A plastic gear drive unit living in a harsh environment with automotive reliability standards was a major requirement for Seitz from the voice of the customer interview (VOC). Quality and reliability are often confused as being two separate concepts, when in fact they are closely related. Where Quality asks the question: Does a product perform its intended function? Reliability asks the question: How long will it continue to perform its intended function? Have you ever been enticed by a product because of how it performs when it is new, only to become disappointed as the product ages and its performance declines? We, at Seitz LLC, understand your disappointment and understand that quality products attract customers, but reliable products keep customers.

SEITZ LLC THE SOLUTION PROVIDER

Our Mechanical Engineering development team worked collaboratively with the customer’s engineering team to convert the whats of the design requirements into the hows. Not until every voice of the customer requirement is cascaded to the various elements of a design, print dimensions/tolerances, material selection, and method of manufacture, will we say the design is finished.

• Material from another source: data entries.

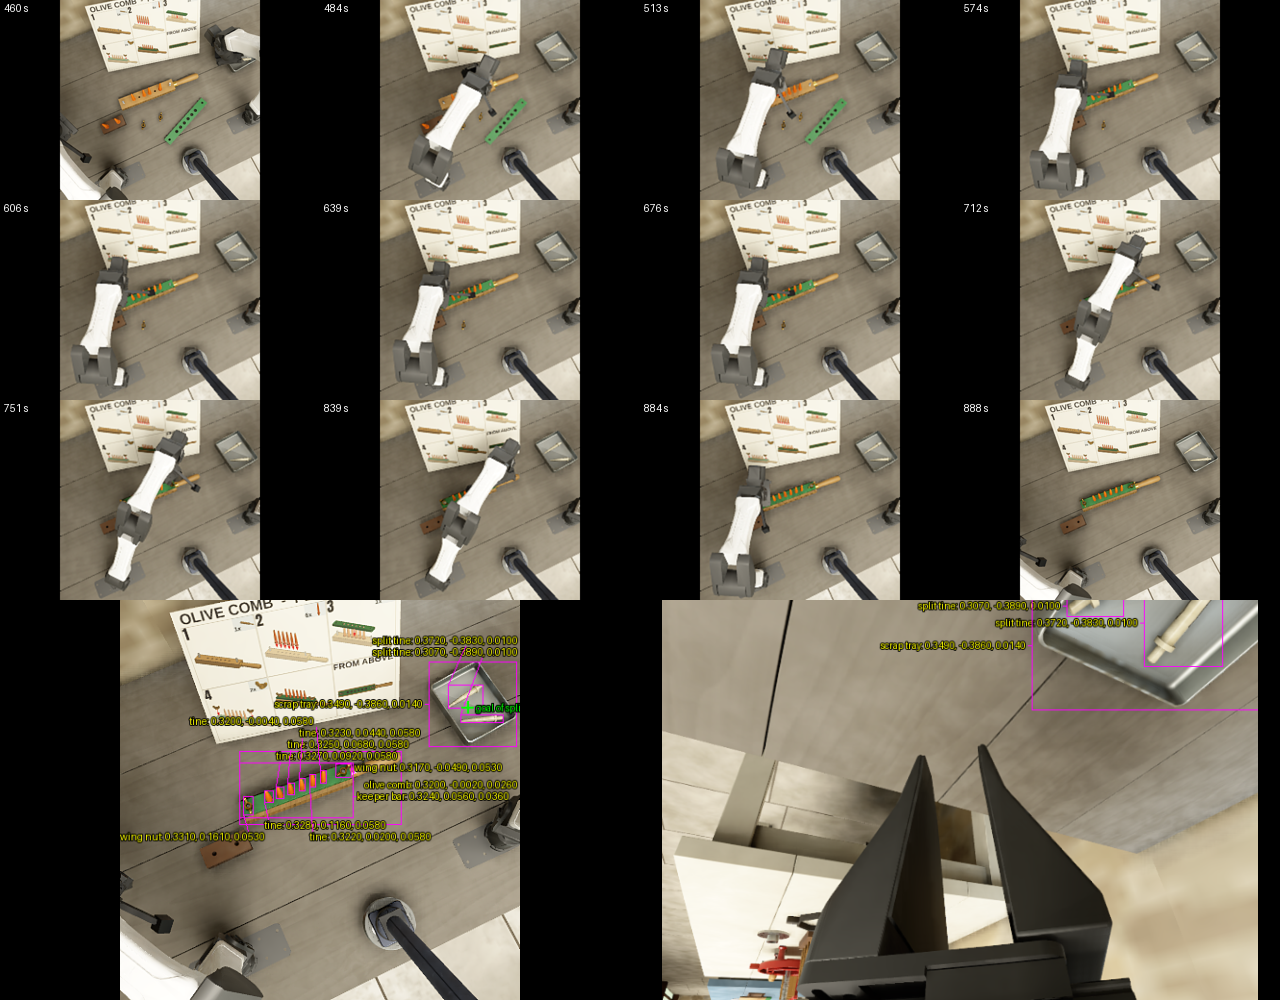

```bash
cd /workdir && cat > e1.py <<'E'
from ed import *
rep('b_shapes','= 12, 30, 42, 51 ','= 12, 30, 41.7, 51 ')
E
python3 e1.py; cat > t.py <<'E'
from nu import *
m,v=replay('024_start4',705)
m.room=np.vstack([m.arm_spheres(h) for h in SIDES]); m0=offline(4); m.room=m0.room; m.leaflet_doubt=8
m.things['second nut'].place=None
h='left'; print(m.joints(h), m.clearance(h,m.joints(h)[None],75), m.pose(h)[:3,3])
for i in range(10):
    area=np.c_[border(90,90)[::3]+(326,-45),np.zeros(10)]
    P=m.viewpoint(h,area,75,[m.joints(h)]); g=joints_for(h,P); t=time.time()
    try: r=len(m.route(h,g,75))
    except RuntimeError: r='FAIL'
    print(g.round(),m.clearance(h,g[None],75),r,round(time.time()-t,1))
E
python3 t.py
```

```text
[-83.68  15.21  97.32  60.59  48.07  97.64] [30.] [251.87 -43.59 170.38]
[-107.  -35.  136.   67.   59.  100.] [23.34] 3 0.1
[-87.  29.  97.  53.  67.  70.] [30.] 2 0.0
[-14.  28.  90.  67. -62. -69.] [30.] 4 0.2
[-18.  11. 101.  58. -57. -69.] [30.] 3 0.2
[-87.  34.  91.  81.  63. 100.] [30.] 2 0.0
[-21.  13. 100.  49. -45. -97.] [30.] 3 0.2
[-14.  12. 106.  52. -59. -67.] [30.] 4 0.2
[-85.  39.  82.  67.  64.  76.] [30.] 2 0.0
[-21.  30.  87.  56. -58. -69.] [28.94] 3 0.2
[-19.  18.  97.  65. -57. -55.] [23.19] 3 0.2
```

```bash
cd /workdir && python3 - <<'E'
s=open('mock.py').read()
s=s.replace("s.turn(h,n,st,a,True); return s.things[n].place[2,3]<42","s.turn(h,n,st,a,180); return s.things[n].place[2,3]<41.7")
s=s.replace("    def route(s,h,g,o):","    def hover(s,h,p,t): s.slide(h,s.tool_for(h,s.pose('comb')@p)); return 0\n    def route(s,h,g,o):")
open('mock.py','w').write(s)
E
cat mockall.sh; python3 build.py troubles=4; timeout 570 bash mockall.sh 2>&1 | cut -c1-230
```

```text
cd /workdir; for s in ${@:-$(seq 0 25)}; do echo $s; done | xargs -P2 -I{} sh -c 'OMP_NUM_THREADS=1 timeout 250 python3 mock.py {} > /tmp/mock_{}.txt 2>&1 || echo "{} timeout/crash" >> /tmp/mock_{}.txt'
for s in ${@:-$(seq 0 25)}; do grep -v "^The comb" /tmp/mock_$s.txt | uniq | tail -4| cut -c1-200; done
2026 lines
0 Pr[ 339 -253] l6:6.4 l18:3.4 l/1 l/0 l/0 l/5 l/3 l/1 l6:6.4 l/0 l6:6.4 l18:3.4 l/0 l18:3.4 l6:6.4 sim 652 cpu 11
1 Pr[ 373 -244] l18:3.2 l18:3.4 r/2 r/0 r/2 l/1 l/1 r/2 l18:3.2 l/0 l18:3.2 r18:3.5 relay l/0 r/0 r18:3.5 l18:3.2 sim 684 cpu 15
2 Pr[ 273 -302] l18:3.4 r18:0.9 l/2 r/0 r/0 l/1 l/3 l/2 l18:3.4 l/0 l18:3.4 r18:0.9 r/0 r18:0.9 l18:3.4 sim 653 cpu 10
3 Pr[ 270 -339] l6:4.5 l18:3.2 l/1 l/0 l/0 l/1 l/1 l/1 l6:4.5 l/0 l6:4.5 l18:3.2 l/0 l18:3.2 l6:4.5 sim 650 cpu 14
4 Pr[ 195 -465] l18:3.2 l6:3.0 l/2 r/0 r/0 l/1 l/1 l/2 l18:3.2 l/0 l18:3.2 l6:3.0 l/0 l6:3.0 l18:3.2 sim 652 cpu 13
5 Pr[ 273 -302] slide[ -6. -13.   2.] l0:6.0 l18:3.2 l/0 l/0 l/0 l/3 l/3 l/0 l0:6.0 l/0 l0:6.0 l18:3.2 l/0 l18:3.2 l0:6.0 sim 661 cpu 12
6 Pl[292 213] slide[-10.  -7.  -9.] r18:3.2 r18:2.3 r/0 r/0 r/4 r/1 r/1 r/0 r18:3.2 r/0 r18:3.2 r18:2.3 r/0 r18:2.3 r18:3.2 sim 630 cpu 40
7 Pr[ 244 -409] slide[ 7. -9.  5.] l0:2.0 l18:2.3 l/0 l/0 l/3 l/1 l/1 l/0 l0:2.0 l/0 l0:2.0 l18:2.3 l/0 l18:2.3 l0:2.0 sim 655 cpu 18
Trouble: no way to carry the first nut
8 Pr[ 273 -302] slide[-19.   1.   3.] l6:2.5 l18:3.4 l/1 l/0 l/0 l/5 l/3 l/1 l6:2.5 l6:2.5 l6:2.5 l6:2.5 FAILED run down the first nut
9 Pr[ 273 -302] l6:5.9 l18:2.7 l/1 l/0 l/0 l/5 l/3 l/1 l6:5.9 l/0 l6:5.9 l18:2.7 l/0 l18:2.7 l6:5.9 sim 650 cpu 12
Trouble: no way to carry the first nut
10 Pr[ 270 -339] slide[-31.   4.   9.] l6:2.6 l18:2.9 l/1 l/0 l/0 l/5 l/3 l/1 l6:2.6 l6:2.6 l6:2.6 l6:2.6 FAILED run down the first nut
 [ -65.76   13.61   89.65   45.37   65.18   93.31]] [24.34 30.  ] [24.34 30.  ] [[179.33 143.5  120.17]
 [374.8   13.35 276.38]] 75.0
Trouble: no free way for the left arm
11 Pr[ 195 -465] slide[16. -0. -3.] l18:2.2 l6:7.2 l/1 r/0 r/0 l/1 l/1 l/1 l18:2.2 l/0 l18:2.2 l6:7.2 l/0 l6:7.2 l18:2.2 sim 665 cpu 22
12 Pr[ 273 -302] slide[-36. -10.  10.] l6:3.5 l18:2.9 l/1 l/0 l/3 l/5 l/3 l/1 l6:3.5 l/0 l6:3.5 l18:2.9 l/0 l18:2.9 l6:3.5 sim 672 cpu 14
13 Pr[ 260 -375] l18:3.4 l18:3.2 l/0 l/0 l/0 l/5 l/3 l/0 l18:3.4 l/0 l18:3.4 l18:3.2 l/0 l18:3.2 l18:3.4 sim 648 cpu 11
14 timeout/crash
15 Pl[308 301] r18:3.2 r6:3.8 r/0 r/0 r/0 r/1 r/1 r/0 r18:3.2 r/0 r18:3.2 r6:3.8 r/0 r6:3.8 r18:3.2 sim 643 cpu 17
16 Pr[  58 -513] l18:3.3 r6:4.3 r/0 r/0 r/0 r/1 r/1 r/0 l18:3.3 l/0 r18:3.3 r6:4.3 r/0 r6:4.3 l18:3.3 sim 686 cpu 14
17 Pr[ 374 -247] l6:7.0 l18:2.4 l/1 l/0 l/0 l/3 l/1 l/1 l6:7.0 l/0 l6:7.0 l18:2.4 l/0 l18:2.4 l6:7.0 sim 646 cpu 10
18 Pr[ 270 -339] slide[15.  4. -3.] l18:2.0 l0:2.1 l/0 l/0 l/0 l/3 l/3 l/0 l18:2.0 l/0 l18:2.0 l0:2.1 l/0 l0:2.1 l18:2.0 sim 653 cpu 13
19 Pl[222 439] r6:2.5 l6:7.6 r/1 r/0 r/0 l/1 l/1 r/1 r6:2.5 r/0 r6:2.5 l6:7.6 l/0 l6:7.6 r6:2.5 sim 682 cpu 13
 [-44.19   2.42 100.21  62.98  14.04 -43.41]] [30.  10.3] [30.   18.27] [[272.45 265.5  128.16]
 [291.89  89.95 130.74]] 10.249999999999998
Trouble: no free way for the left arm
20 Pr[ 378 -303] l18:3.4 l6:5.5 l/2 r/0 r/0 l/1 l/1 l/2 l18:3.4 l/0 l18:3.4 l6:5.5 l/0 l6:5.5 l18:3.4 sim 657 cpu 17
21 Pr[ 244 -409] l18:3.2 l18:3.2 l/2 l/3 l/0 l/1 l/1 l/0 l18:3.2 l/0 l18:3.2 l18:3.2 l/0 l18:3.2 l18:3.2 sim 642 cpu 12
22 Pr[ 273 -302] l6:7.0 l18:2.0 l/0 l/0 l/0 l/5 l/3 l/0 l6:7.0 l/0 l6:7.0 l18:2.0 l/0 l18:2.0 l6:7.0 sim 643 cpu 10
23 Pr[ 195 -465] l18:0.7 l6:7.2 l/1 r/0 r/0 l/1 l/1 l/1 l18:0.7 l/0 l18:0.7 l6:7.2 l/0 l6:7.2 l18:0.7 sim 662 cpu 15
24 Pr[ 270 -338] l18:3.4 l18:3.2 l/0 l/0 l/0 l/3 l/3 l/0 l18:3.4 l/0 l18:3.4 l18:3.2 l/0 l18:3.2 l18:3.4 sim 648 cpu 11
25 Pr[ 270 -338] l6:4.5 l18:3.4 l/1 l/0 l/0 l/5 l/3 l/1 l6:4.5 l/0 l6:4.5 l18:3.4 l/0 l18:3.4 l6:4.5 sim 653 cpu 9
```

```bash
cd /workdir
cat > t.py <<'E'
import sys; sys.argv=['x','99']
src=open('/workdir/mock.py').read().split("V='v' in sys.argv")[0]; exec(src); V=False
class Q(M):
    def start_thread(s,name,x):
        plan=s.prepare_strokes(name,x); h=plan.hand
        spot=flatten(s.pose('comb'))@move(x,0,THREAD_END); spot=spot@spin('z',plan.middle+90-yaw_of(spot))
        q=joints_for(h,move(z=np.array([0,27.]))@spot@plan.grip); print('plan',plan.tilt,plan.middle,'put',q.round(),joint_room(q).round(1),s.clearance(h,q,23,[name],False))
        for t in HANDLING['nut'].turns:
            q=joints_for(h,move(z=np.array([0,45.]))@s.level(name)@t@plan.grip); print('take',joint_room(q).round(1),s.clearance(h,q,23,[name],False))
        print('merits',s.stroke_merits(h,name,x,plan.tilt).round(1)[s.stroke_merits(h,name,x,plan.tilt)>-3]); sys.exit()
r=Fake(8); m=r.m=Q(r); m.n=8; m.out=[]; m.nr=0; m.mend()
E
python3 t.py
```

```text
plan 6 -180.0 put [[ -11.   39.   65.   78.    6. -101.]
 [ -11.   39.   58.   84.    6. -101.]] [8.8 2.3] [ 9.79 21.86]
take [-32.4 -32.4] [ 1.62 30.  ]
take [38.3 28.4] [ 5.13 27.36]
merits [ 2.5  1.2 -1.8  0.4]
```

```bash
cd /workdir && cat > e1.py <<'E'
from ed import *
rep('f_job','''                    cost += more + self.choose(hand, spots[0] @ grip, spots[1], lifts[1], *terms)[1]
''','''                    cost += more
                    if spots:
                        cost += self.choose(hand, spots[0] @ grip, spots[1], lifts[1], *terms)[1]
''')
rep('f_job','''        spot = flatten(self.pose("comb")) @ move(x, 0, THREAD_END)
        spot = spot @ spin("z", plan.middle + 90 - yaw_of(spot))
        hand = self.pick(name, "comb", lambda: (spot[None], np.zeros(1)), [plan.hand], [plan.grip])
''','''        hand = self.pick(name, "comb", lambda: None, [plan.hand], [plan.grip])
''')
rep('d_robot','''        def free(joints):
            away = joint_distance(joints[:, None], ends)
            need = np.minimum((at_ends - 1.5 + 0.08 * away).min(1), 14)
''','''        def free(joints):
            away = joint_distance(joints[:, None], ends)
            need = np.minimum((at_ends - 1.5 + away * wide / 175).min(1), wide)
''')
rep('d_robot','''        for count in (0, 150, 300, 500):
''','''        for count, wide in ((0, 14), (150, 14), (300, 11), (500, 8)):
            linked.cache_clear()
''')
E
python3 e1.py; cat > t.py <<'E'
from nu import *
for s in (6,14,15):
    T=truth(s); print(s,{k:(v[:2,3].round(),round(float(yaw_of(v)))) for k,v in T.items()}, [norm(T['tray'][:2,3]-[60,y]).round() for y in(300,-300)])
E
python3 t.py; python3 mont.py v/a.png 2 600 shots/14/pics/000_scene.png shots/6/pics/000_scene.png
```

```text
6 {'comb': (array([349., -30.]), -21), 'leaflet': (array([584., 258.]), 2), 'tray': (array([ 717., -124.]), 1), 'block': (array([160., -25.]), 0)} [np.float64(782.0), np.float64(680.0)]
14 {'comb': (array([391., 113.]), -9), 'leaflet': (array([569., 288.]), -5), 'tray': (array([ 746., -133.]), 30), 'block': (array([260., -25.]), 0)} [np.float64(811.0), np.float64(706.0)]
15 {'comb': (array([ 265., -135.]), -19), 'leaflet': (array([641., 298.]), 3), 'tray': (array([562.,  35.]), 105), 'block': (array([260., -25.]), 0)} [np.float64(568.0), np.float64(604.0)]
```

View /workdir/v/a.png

In order to achieve one of the many requirements, automotive reliability standards (R90/C90) in particular, the Seitz LLC engineering team needed to verify each component of the design met the reliability standard. Every component of the gear train was analyzed for stress levels as the gearbox generates over 380 lb-ft of torque at each of the two output shafts. System stiffness of the entire gearbox was modeled as springs arranged in series or in parallel in conjunction with FEA analysis to precisely understand the rotary accuracy of the output shafts at extraordinarily high torque levels. How did we know it will have a 20+ year life expectancy? We modeled the varying torque magnitudes and cycles using cumulative damage theory. The resulting varying component stress levels on: gears, shafts, housings, planetary carriers, fasteners, etc… were then compared to the material fatigue data (S-N curves) to predict the life expectancy. Not all of the varying loads in the duty cycle created damaging cycles (above the material endurance limit) but when they did they had to be accounted for using Palmgren-Miner Rule equations.

We, at Seitz know that the reliability (quality over time) of a product is a function of the information provided from CAD, component prints, and the method of manufacture/process controls. Disconnecting the Mechanical Engineers who designed the product from those who have to make it, has it risks. This is why we offer the complete product innovation value stream services of: Design, Engineering Analysis, and Manufacturing Solutions.

In order to maintain rotational position accuracy of the output shafts, every load bearing component in the gearbox was analyzed in FEA, to determine its spring constant and modeled as a series or parallel spring system to determine the overall system stiffness.

Cumulative damage theory using Palmgren-Miner equations were used on every load bearing component to determine the overall gearbox life for varying loads and cycle counts.

MoldFlow, a computational fluid dynamics simulation, was used to optimize every part geometry for the injection molding tool and processing parameters.

Although analytical transfer functions are useful in the DFSS process all analytical predictions need to be validated empirically.